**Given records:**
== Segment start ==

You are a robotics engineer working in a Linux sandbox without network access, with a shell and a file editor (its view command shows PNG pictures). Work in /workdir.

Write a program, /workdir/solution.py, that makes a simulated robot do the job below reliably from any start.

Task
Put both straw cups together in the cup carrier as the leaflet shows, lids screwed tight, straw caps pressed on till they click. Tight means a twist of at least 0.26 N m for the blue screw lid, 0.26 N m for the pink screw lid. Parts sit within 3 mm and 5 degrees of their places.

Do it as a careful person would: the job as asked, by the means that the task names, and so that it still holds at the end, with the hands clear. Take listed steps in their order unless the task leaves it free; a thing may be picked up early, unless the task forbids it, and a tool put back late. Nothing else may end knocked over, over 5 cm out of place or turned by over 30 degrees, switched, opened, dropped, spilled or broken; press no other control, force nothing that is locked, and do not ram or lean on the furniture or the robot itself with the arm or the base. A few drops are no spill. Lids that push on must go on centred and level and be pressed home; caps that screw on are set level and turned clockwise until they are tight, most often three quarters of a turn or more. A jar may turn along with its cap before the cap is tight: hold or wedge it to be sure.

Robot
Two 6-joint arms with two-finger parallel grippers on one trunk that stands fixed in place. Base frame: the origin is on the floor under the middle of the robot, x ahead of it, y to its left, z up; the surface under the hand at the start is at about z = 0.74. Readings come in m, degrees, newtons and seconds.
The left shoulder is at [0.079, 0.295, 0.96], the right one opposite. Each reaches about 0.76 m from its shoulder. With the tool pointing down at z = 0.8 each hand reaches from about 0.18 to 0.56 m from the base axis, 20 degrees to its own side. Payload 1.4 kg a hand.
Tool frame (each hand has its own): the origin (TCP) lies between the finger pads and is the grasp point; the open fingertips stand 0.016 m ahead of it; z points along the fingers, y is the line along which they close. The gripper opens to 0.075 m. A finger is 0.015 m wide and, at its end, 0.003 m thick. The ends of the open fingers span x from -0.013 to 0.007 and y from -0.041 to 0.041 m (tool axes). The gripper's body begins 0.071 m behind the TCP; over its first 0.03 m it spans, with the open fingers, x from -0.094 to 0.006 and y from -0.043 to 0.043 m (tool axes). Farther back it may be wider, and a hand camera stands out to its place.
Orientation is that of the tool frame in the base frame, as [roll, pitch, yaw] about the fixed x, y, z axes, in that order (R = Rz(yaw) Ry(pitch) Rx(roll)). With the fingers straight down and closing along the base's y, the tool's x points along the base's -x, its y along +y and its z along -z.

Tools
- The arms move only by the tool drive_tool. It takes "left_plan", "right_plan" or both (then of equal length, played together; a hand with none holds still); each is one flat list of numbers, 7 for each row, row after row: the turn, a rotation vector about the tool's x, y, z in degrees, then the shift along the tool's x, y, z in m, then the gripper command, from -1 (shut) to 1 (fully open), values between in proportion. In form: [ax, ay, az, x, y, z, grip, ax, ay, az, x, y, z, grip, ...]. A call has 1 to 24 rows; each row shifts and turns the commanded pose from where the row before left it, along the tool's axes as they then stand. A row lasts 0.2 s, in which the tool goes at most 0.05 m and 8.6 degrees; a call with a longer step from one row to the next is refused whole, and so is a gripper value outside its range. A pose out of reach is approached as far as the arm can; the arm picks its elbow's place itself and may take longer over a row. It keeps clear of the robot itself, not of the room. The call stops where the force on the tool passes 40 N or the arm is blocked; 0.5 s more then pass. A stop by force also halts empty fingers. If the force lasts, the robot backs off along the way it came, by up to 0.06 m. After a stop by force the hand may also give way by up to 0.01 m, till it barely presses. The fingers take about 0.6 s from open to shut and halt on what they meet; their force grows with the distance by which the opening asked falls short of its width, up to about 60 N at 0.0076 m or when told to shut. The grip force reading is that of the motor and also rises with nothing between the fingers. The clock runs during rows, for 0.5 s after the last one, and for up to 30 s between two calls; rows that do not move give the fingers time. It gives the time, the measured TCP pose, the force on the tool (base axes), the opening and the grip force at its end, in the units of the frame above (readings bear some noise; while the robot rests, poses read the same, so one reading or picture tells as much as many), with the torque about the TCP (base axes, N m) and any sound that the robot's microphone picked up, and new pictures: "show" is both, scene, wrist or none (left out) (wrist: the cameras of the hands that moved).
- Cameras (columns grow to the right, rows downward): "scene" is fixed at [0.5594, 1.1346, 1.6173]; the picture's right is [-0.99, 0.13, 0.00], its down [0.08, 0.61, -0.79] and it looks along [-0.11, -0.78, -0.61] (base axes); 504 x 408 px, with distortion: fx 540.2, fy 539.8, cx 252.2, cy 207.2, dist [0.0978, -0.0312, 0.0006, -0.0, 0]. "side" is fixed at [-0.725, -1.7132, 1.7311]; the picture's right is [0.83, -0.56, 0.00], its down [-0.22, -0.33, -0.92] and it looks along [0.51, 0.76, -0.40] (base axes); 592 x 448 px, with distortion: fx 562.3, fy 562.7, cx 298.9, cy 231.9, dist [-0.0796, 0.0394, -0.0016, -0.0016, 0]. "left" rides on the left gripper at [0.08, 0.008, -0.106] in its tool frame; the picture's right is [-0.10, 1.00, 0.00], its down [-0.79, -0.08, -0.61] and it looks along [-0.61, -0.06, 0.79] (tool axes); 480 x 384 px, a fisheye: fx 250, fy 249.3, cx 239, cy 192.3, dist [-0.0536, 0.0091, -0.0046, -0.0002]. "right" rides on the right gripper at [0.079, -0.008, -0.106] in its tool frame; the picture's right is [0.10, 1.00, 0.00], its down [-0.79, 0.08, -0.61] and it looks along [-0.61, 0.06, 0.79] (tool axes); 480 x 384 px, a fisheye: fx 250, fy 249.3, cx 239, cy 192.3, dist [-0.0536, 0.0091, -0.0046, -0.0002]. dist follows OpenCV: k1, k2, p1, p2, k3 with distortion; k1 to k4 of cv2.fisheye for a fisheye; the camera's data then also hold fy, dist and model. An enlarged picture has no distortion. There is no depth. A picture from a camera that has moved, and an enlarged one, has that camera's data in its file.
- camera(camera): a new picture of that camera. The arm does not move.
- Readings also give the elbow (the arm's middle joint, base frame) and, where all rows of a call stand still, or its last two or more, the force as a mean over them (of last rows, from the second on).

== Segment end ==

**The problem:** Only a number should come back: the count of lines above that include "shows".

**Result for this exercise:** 2